No Blue Light–Induced NPQ in Iron-Stressed ΔOCP Cells. (A) and (B) Fluorescence changes in iron-starved ΔOCP cells. Dark-adapted 14 d iron-starved wild-type (A) and ΔOCP (B) cells were illuminated successively with low-intensity blue-green light (400 to 550 nm; 80 μmol photons m⁻² s⁻¹) and high-intensity blue-green light (740 μmol photons m⁻² s⁻¹). Fluorescence yield changes were detected in a PAM fluorometer. The cells were at 3 μg chlorophyll/mL. (C) and (D) Room temperature fluorescence spectra of ΔOCP cells adapted to low light intensities of blue-green light (solid line) and after 5 min of high intensities of blue-green light illumination (dotted line).

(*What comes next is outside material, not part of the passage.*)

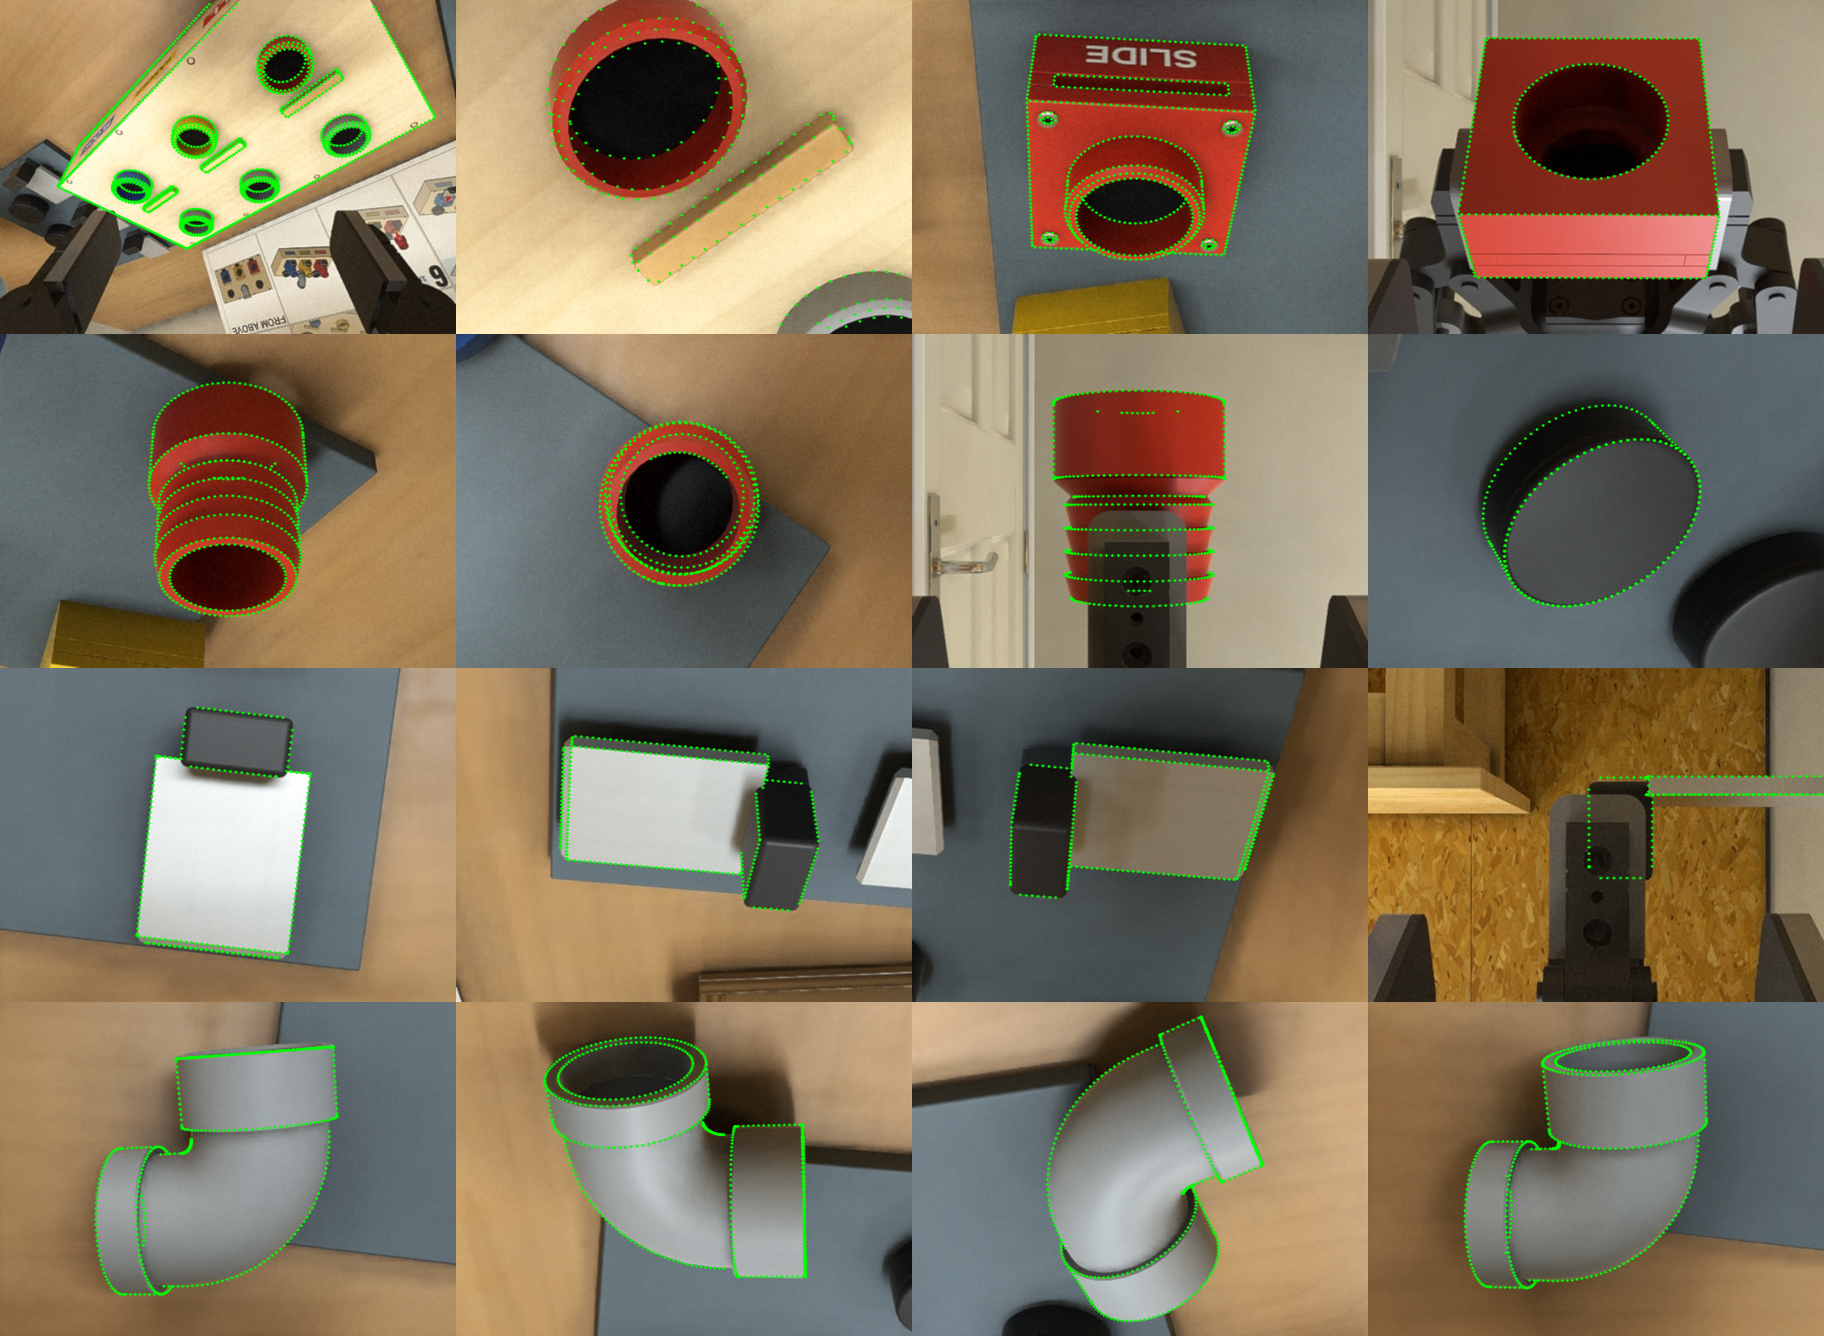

Excitation was done at 600 nm (C) and at 430 nm (D). (E) The 77K fluorescence emission spectra of iron-containing (solid line), 14 d iron-starved (dotted line) wild-type cells, and 14 d iron-starved ΔOCP cells (dashed line). Excitation was done at 600 nm. (F) The 77K fluorescence excitation spectra of 14 d iron-starved wild-type (solid line) and ΔOCP (dotted line) and PAL cells (dashed line). Emission was monitored at 685 nm. The cells were at 3 μg chlorophyll/mL.

Figure 12.

IsiA Presence in Iron-Starved ΔOCP Cells. (A) The 77K fluorescence emission spectra of iron-containing (solid line) and 14 d iron-starved (dotted line) wild-type cells and of 14 d iron-starved ΔOCP cells (dashed line). Excitation was done at 430 nm. The cells were at 3 μg chlorophyll/mL. (B) Immunoblot detection of IsiA of the membrane fraction isolated from 13 d iron-starved ΔOCP (lane 1) and wild-type (lane 2) cells. An antibody against the subunit AtpB of the ATP synthase was used as internal standard (bottom panel). Each sample contained 2 μg of chlorophyll. (C) Comparative densitometry of IsiA levels in iron-starved wild-type and ΔOCP thylakoids. The results represent the average of three independent experiments. Each error bar shows the maximum and minimum density of band values for each point.